Obra Dinn masterfully strikes a balance between providing information to players on its own terms and offering intuitive constraints to make players draw their own illuminating conclusions. The ongoing mystery is partitioned off into sections of a timeline, only progressing further when players have identified three sailors and their attachment to the crew’s demise.
Not every answer is concrete forcing players to gamble with their decisions for the sake of speculation. There’s a constantly hanging sense of indecision reigning over players reflecting a conglomerate lost to history and a nervous historian furiously documenting it from a distance.
Obra Dinn can be a nerve-wracking game to play, but there’s always a sense of satisfaction brought by progression, a similar duality to Lucas Pope’s preceding effort Papers Please. Committing to a piece of identification sparks the brain and encourages players to wade into choppier waters. An internal form of psychological horror is brought about by the dark mystique that gradually unfolds across Obra Dinn. An eerie logic puzzle that engrosses for the entirety of its methodical journey.
Score: 8.5/10
Milanoir – Pulp Friction – Dev: Italo Games
Platform(s): PC, Xbox One, PS4, Nintendo Switch
I have absolutely no idea how to intro or segue into this, so let’s just get talking about Milanoir, a shooter so Italian that every word that comes out of the characters mouth turns into a stromboli in mid-air. Controlling the likes of Piero through a kinda top-down camera overlooking the cozy streets of Milan, you’ll be blasting your way through various low-level thugs, all in the theme of a 70s Italian action movie.

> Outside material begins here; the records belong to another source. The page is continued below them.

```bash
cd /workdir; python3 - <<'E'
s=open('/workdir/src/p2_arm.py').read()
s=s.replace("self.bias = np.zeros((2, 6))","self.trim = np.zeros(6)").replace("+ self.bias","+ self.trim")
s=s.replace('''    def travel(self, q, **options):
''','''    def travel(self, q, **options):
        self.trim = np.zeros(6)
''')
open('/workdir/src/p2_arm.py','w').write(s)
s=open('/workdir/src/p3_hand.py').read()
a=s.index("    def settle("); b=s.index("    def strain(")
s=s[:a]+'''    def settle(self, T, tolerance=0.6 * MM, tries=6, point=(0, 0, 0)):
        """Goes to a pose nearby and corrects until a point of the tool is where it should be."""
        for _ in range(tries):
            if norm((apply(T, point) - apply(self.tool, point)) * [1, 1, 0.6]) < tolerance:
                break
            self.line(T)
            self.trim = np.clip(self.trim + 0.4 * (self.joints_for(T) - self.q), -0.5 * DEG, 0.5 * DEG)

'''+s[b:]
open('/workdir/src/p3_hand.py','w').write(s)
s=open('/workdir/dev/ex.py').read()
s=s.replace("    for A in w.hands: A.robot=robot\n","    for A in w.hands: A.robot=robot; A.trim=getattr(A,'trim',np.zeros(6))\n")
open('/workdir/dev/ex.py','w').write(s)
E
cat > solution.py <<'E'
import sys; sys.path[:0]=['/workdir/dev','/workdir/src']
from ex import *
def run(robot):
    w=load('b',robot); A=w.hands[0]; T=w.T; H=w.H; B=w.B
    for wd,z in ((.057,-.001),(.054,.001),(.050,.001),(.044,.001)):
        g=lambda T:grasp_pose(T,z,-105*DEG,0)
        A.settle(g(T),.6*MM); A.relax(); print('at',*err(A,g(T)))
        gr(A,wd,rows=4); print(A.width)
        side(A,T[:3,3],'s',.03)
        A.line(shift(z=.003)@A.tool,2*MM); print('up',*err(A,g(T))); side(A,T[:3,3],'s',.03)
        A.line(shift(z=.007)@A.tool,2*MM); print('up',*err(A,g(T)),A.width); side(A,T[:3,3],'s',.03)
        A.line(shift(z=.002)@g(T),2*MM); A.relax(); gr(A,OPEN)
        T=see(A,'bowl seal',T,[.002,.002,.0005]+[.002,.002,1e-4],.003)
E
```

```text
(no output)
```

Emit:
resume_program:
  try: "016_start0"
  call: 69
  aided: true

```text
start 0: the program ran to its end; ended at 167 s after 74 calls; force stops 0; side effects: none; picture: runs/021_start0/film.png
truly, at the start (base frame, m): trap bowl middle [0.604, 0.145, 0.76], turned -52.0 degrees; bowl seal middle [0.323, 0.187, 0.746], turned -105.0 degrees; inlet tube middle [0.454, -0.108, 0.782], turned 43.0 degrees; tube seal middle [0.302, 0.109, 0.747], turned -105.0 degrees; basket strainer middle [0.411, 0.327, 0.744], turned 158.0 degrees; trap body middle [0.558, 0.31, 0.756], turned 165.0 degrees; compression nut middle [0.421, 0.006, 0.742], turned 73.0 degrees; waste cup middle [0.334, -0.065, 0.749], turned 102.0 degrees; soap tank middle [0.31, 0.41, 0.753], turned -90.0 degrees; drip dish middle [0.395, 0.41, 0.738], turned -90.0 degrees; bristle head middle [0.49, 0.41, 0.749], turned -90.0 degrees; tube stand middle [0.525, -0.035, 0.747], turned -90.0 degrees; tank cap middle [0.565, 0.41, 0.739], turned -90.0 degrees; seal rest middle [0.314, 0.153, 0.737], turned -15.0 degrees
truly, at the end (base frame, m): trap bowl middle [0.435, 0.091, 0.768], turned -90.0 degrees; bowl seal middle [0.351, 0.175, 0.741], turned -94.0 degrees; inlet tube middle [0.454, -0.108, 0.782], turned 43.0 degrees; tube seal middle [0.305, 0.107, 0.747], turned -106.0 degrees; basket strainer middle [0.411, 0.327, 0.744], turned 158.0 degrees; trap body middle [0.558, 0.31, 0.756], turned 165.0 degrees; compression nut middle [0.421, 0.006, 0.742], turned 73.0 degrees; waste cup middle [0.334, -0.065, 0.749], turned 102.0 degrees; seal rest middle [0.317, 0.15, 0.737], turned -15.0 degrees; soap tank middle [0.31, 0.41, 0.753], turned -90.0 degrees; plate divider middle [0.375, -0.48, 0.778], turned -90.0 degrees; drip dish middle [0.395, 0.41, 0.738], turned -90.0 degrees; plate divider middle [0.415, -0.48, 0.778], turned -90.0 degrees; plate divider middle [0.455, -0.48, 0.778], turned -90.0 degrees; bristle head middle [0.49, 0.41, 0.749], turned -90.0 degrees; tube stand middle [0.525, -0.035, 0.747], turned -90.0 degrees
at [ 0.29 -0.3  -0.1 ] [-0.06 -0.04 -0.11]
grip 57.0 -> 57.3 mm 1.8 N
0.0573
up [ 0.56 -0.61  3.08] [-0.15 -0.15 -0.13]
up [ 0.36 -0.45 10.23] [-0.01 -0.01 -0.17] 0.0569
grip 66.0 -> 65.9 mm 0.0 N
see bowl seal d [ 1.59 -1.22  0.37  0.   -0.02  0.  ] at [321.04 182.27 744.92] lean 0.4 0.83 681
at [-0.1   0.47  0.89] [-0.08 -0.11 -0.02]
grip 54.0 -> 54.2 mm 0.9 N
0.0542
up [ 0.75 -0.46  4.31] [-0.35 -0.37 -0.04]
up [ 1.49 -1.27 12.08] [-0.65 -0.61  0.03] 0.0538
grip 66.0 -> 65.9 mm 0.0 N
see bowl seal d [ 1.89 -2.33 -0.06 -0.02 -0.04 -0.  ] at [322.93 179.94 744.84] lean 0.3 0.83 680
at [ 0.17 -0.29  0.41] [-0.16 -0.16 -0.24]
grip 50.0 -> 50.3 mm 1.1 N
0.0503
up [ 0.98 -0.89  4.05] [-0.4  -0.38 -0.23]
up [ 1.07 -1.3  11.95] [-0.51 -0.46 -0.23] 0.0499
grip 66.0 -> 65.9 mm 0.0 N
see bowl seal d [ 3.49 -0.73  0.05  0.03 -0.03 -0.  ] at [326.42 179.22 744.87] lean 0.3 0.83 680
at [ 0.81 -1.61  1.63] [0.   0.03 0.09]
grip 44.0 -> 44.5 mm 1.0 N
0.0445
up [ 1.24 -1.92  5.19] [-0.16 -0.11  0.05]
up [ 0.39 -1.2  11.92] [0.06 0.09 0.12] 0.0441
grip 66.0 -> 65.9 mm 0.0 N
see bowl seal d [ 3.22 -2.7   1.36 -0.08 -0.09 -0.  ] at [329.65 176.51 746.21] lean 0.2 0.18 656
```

Weirdly enough, Milanoir reminds me most of Wheels of Auerelia, a weird 15-minutes-a-pop choose-your-own-adventure game that went by faster than you could appreciate it. Milanoir almost works in the same fashion, except it’s because the flow of gameplay is actually faster than what the game makes you think it is.
Gameplay on consoles work like this: You use the right stick to manually aim a wavering pointer around the screen, which never automatically aims at anything unless it’s a sign that can ricochet bullets to instantly kill enemies. It’s frustratingly difficult trying to keep a bead on all the enemies in an arena, or at least, it would be if you realized that the game doesn’t tell you that you can automatically lock on to any enemy in your line of sight.
This turns every single battle in the game into a pathetically easy chore, even the bosses, in all their gimmicky glory. That only leaves us with the story to dwell on, and truth be told, it isn’t that interesting. Piero is an unfathomably annoying character to control, and not just for the actions he takes part in throughout the story. He’s obnoxious and brash, and by the end of it all, he’s still obnoxious and brash, learning nothing from the horrors he’s committed.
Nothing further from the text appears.